Dive Brief:

• Vicebio, a London-based biotechnology startup, has raised $100 million in Series B financing to continue developing a technology it claims has the potential to produce potent vaccines that are easy to manufacture. 
• The Series B round announced Monday was led by new backer TCGX and involved Goldman Sachs Alternatives, Avoro Ventures and founding investor Medicxi, among others. The new funds will help advance a portfolio of vaccines for respiratory infections, led by a combination shot for respiratory syncytial virus and human metapneumovirus that recently began Phase 1 testing. 
• Vicebio says its technology, dubbed “molecular clamp,” has the ability to target viral proteins in their “prefusion” shape, before they’ve latched onto cells. In an interview with BioPharma Dive, CEO Emmanuel Hanon said this approach should lead to a bigger immune response and enables Vicebio to bypass a cumbersome part of the manufacturing process, making the startup’s shots potentially more cost-effective to produce. 

Dive Insight:

Despite the pullback in demand for COVID-19 vaccines, there remains substantial need for new weapons to combat respiratory infections. 

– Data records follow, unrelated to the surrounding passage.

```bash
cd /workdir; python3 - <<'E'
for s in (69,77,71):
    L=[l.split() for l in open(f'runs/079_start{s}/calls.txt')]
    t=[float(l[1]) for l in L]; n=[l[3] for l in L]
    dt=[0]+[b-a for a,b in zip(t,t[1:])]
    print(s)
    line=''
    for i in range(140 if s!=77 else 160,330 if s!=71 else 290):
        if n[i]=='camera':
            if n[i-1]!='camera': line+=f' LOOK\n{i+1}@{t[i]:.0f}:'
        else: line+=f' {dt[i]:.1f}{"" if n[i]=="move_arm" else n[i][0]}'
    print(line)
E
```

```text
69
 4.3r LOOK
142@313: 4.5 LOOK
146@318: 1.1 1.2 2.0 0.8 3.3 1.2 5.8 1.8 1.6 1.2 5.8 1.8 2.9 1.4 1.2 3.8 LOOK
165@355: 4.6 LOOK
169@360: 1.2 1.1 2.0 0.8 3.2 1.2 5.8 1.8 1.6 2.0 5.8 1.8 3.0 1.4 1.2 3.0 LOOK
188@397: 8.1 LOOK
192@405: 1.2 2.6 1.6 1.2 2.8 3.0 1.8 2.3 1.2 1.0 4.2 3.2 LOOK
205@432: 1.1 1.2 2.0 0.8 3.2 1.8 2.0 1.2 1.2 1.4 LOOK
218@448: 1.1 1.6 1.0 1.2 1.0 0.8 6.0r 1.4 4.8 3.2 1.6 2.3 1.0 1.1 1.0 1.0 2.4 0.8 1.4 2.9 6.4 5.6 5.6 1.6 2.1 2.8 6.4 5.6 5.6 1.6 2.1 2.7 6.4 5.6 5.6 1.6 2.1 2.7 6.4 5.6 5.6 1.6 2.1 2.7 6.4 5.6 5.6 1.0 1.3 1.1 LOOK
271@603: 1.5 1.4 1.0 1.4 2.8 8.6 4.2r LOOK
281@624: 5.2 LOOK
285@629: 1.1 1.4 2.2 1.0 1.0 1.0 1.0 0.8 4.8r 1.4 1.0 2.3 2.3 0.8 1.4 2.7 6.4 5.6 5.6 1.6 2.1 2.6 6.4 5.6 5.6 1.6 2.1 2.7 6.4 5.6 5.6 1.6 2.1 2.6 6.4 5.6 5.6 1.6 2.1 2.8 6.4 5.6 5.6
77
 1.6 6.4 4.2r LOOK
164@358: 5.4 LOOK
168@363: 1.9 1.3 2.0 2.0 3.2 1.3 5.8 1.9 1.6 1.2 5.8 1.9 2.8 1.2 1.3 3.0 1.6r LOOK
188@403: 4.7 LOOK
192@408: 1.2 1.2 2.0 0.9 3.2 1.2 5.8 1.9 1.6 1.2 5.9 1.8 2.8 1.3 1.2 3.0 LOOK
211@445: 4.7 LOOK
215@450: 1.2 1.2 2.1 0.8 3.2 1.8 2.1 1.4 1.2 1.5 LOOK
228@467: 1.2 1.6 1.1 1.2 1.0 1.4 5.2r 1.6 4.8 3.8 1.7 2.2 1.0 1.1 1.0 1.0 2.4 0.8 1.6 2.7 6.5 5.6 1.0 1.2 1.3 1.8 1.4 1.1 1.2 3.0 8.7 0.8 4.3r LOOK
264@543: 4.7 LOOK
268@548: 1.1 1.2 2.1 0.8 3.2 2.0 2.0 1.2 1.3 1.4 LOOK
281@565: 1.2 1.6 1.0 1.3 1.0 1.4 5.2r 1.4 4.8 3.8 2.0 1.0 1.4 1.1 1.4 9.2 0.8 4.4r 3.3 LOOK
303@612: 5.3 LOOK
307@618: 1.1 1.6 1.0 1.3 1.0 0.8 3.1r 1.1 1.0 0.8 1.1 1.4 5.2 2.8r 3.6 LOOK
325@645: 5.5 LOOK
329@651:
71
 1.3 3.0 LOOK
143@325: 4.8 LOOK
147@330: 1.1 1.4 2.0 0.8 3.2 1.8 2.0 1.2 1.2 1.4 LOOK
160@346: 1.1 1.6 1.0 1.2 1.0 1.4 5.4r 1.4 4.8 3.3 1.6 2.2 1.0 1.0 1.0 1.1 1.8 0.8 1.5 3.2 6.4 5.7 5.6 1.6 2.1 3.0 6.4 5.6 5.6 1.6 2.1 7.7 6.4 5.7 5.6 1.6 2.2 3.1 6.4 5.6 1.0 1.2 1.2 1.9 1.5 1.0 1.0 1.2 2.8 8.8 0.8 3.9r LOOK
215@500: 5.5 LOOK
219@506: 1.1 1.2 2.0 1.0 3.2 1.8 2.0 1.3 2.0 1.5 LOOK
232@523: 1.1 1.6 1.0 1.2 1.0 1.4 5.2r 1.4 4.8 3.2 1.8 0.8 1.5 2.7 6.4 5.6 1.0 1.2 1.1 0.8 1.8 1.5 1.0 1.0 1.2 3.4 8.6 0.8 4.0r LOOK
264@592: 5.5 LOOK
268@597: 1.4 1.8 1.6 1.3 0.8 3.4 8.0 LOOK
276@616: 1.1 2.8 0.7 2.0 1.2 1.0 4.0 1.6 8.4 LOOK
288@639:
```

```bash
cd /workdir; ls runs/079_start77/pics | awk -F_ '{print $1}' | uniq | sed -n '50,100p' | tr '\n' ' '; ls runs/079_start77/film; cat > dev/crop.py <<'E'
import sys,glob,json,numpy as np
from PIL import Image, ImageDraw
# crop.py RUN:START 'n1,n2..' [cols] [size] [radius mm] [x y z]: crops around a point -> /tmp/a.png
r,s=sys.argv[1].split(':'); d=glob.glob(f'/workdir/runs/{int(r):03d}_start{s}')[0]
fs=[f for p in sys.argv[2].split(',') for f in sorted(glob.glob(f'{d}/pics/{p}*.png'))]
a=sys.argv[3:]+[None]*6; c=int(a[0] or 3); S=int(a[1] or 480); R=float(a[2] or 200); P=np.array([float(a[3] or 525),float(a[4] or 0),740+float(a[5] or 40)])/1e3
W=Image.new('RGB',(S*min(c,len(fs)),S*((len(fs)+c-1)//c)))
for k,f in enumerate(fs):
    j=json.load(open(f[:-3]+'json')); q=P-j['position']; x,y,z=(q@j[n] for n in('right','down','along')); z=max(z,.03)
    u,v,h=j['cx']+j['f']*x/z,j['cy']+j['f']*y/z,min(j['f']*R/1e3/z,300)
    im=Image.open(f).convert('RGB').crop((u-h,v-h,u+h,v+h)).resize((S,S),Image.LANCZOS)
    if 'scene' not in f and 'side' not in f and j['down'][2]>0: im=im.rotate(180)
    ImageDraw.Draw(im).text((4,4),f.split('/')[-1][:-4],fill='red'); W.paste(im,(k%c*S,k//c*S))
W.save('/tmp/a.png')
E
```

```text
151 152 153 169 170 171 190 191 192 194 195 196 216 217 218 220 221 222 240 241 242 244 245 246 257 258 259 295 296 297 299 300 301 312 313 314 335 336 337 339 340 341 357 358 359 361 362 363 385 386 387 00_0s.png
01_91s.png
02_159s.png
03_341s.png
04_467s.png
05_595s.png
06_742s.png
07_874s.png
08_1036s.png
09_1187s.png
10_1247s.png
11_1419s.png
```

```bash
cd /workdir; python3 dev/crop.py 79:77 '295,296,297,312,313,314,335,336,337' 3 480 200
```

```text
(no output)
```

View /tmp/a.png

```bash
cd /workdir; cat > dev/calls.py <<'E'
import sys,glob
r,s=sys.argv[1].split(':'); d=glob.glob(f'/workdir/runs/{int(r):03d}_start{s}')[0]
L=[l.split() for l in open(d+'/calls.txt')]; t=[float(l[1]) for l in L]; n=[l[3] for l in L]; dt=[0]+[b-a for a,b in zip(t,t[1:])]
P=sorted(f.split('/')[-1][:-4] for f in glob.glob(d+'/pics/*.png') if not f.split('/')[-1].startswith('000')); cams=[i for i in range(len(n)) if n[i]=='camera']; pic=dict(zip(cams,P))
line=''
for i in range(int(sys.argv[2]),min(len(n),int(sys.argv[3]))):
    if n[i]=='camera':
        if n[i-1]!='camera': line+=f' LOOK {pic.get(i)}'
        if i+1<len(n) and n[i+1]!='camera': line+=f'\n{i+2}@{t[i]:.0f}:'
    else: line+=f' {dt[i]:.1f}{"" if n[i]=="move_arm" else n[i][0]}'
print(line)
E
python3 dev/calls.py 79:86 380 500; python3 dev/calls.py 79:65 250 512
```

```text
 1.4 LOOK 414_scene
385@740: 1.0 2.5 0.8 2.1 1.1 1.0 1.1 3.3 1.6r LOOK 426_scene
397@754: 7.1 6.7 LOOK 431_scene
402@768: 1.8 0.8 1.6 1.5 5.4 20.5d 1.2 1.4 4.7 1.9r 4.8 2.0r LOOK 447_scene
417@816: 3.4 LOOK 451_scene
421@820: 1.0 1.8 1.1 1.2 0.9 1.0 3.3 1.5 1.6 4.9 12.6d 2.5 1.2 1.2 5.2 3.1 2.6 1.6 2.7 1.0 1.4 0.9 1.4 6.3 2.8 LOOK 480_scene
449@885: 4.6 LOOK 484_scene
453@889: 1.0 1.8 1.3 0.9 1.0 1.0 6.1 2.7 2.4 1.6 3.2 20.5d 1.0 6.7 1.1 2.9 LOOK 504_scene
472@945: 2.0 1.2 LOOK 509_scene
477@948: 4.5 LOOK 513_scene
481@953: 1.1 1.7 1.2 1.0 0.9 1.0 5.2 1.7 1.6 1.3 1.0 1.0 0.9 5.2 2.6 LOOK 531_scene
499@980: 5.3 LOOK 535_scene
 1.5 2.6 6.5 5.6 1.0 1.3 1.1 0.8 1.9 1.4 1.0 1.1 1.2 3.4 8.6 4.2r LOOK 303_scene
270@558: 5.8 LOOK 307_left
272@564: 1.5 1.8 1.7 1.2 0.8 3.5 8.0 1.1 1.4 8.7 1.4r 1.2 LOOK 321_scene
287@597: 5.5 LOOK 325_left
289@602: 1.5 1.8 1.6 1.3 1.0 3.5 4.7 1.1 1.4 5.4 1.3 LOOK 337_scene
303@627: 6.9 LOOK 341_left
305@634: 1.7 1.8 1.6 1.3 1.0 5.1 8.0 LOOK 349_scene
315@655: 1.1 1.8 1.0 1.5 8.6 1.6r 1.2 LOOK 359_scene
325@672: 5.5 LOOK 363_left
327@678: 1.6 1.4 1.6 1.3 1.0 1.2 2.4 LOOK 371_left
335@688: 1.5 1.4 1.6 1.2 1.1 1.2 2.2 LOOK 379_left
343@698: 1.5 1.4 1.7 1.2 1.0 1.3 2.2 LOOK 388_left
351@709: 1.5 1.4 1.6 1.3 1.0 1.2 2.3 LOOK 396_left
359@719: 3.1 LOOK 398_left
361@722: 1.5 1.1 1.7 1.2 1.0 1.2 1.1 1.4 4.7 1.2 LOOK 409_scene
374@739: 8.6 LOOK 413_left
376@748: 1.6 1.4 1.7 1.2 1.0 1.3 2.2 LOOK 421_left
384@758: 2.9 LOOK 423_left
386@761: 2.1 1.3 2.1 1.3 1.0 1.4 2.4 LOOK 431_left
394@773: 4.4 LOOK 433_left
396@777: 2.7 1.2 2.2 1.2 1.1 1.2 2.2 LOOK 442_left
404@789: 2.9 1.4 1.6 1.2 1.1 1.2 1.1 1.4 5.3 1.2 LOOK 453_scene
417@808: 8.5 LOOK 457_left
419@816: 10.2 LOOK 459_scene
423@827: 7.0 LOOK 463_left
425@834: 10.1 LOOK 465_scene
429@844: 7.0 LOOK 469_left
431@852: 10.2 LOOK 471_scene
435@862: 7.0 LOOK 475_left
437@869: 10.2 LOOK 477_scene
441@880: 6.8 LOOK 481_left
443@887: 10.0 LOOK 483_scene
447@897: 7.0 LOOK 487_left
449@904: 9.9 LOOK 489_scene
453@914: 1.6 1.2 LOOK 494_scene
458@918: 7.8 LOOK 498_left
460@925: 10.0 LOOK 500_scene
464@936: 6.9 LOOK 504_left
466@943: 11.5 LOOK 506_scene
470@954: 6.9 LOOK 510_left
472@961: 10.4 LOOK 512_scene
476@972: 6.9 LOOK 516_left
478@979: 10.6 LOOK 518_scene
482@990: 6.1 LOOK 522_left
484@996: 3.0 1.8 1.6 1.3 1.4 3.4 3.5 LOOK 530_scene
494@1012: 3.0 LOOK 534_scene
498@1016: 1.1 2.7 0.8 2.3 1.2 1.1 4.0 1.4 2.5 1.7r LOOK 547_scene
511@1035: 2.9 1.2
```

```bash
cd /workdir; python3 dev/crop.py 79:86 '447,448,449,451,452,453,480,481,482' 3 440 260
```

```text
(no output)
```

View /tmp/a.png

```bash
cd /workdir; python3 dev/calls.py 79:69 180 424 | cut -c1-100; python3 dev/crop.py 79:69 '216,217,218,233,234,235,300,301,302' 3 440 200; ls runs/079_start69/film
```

In the last year, for instance, GSK, Pfizer and more recently Moderna have all brought to market shots for RSV, a common virus that can cause serious illness in infants and the elderly. Large pharmaceutical companies are also investing heavily in vaccines that are meant to improve upon existing shots for influenza and pneumococcal disease. They see opportunities in combination vaccines, too, given the seasonal overlap of several lung infections.  

Vicebio believes its technology can tap into those opportunites, while addressing some of the weaknesses of available vaccines. The company is targeting a broad range of respiratory viruses, among them the parainfluenza and human metapneumoviruses viruses that don’t have available shots. It also claims it can develop an RSV shot with broader coverage than the marketed versions, while being available in a single, pre-filled syringe instead of multiple vials that must be reconstituted prior to administration. 

The goal is to develop “the most cost-effective vaccine, with the objective of getting preferential recommendations by public health authorities,” Hanon told BioPharma Dive. 

Research remains early, however. Its first prospect, dubbed VXB-241, won’t produce Phase 1 results until next year. The company will also use its funds to advance a trivalent vaccine targeting RSV, human metapneumovirus and parainfluenza virus 3 into clinical testing. Hanon did say, however, that because of lower production costs, the company can “spare a lot of capital money that is usually needed quite early in development.”

The current financing could get Vicebio to the precipice of Phase 3 testing, he said. 

TCGX managing partner Cariad Chester joined the company’s board in conjunction with the new round.  So have Goldman Sachs managing director Colin Walsh and Mark Chin, a partner at Avoro Ventures.